Babylon.js v5がリリースされました。どちらかというと安定性強化が多いのですが、大きな機能追加がいくつか入っています。

この記事では、追加された機能の1つである、「GUI Editor」について概要から使い方までを紹介します。

1. GUI Editorとは?

Babylon.js v4の頃に発表された機能です。テキスト、ボタン、スライドバー、スクロールなどを含むGUI画面をノーコードのEditor上で作成できる仕組みです。

A screen example of GUI Editor of Babylon.js

2022/5/1時点ではBETAと書いてあります。そのため後述のように一部動作が不安定なところがあります。

概要や基本的な使い方、サンプルコードについては公式ドキュメントに記載があります。ただし、一部のスクリーンショットが古いです。

doc.babylonjs.com

2. GUI Editorの使い方

GUI Editorはブラウザ上で動くアプリケーションです。使うには2つの方法があります。

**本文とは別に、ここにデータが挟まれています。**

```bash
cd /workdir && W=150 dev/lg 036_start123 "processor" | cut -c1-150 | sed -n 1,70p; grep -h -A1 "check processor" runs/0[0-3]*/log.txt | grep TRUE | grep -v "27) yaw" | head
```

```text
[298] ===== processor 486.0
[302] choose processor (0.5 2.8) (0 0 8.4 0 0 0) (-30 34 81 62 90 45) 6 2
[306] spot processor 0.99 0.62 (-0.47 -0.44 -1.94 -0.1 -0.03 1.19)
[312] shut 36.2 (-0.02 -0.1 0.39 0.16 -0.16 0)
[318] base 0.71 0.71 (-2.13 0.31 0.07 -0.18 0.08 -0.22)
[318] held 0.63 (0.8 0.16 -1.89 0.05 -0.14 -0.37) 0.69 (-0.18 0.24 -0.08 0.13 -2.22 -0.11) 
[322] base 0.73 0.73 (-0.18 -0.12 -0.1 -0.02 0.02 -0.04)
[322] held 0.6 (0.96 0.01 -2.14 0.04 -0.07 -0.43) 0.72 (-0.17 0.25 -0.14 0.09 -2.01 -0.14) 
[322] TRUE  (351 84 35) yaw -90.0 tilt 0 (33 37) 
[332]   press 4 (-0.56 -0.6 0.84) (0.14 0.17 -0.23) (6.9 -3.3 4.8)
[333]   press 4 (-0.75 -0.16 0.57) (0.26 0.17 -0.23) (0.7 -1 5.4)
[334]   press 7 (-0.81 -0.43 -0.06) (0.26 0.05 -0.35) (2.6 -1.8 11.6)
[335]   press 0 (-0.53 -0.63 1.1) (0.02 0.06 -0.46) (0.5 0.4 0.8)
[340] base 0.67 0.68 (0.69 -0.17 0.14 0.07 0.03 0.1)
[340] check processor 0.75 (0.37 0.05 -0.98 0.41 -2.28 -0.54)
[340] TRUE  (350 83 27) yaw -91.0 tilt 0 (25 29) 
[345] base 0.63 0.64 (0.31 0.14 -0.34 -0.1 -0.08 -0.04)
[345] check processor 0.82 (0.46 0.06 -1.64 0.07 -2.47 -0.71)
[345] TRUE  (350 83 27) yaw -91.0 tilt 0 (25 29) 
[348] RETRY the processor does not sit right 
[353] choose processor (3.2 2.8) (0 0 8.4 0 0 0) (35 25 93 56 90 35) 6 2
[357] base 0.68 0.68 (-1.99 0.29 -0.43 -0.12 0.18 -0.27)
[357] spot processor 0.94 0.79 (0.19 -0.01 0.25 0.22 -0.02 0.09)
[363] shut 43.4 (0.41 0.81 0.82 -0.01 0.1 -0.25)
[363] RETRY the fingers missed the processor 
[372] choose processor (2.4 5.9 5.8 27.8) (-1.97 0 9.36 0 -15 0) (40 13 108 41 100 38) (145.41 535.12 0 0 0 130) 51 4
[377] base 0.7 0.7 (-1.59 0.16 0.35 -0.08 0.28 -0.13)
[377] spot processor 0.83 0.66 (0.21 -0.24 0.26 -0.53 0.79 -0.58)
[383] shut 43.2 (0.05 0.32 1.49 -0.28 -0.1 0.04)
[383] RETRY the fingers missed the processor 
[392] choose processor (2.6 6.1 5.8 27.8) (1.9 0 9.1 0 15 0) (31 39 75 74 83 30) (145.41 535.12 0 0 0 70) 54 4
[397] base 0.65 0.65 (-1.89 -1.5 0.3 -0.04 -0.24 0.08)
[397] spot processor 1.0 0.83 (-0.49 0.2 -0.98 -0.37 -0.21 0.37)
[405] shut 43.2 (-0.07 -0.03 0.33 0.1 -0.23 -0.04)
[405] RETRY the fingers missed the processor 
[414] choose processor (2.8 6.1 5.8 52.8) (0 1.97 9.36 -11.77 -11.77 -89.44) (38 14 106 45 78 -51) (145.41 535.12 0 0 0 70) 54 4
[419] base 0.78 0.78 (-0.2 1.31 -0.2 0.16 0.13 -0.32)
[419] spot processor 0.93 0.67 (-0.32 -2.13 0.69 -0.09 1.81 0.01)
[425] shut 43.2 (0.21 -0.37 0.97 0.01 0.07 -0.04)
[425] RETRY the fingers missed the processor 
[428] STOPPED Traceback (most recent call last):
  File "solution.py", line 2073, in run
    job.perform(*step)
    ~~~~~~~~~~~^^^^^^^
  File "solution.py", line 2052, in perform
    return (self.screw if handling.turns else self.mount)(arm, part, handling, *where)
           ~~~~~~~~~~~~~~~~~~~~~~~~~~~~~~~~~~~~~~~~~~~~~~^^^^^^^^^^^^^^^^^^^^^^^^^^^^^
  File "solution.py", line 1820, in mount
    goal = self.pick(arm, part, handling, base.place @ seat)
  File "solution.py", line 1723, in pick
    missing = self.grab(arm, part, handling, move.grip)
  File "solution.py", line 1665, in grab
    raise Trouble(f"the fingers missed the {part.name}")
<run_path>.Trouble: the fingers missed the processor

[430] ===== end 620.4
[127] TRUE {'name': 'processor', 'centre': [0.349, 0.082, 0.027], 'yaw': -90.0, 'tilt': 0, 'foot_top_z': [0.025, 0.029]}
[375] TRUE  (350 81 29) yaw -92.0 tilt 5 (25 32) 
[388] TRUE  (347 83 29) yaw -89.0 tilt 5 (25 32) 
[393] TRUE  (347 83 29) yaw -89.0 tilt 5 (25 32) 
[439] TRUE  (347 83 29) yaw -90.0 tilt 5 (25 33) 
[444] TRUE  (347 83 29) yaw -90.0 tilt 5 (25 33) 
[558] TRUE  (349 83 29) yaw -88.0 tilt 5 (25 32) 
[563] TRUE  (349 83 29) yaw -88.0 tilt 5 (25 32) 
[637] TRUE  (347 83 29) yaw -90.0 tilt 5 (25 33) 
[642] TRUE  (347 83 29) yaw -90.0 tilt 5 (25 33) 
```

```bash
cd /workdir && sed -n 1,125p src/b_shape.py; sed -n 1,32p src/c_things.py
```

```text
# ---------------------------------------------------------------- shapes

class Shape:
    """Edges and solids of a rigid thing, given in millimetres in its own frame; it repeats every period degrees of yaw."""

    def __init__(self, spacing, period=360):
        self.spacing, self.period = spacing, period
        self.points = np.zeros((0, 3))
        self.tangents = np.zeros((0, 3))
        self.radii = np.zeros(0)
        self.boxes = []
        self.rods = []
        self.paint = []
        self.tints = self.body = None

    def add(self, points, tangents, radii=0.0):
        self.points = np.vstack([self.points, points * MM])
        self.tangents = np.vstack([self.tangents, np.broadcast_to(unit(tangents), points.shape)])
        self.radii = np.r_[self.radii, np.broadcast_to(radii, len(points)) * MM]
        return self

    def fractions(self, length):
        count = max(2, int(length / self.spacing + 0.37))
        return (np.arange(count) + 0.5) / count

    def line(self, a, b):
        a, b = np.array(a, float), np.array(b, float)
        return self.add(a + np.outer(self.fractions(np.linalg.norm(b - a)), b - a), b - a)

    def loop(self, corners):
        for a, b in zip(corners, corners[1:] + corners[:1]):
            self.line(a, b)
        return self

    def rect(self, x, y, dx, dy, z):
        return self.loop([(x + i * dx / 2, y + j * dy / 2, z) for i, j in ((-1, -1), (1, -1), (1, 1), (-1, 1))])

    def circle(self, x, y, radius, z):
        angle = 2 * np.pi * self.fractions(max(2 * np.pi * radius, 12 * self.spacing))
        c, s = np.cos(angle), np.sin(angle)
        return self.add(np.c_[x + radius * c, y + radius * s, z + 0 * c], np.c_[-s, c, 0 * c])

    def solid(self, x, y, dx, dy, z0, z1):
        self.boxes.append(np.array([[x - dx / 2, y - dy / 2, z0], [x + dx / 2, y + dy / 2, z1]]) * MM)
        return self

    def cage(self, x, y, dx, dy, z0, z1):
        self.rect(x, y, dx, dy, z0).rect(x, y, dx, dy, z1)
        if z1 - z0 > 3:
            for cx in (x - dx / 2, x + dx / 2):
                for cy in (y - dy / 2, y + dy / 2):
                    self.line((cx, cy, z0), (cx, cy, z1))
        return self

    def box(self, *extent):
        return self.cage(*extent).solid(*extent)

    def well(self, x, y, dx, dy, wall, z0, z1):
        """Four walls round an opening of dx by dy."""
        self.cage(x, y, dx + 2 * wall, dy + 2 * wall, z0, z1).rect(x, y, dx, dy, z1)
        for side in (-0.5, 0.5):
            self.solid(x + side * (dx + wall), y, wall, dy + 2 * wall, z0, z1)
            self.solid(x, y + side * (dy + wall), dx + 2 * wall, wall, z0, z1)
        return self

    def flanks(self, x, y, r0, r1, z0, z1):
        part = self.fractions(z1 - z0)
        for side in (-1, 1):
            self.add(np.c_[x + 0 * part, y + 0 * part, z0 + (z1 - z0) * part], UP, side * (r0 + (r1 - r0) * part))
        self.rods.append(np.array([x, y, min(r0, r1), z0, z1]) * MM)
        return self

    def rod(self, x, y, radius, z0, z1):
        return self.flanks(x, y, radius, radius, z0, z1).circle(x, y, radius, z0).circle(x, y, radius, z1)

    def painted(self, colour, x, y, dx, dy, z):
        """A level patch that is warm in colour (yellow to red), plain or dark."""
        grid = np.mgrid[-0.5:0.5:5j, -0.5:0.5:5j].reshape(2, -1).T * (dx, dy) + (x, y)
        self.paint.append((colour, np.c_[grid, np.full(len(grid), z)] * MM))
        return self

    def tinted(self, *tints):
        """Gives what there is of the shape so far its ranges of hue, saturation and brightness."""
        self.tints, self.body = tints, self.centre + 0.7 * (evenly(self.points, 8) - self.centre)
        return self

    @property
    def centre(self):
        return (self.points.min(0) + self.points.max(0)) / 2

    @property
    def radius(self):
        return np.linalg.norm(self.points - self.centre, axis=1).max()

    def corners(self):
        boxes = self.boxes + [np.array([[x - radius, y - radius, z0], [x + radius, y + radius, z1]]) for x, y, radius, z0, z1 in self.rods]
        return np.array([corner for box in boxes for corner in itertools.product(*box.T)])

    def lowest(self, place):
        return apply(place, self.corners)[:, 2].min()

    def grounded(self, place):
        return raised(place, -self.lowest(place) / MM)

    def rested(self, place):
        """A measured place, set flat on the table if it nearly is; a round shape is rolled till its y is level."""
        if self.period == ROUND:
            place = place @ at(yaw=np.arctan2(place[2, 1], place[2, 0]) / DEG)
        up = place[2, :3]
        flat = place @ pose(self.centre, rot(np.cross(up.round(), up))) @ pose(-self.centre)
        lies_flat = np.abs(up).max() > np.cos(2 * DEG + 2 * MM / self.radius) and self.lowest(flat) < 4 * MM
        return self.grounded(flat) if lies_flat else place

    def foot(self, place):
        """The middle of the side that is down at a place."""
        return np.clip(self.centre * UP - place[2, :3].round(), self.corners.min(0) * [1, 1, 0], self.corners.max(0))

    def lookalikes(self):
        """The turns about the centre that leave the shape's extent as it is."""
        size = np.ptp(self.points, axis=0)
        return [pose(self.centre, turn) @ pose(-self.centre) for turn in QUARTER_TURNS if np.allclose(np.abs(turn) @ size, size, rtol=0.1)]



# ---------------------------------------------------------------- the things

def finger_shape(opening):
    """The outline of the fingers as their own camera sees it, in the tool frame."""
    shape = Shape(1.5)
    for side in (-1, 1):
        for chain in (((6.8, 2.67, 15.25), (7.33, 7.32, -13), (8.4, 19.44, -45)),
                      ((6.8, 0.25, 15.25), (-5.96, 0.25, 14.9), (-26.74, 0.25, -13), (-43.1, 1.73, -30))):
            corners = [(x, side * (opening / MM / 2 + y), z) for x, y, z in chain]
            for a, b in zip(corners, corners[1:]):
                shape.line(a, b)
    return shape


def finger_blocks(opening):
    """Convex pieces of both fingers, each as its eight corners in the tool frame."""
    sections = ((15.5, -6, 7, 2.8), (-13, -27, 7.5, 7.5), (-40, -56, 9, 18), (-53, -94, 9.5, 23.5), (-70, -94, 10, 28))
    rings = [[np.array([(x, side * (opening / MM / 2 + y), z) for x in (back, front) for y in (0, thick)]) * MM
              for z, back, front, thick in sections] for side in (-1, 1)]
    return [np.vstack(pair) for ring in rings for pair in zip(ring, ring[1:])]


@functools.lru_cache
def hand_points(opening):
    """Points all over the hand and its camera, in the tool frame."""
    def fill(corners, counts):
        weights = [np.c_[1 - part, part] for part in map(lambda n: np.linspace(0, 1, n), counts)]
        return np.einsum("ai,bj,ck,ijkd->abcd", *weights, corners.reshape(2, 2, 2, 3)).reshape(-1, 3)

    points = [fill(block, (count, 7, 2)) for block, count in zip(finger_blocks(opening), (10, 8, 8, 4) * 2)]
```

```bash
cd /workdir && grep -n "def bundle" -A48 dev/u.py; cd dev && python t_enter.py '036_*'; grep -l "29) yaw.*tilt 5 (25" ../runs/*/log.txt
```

方法1:公式で提供されているGUI Editorにアクセスする

https://gui.babylonjs.com/

方法2:Babylon.jsのソースコードをビルドして、ローカルで立てたGUI Editorにアクセスする

どちらでも結果は同じですが、手軽に試すには方法1で良いと思います。

https://gui.babylonjs.com/ にアクセスするとこのような画面になります。

Initial screen of GUI Editor on Babylon.js

色々と項目が多いので、簡単な解説をつけました。

Main items of GUI Editor in Babylon.js

また、主な操作メニューについてはこの通りです。
Main menu of GUI Editor in Babylon.js

GUI Editorではボタンやスライドバーなどの個別要素をControlと呼んでいるようです。「追加できるControl一覧」のControlを選択するとCanvasに表示されるので、右側のプロパティで位置や大きさ、色などを調整して配置していくことになります。

Controlを並べたら、メニューからSAVEを選択するとjson形式のファイルをダウンロードできます。ダウンロードしたjsonを以下のように呼び出すと、作ったGUIを表示させることができます。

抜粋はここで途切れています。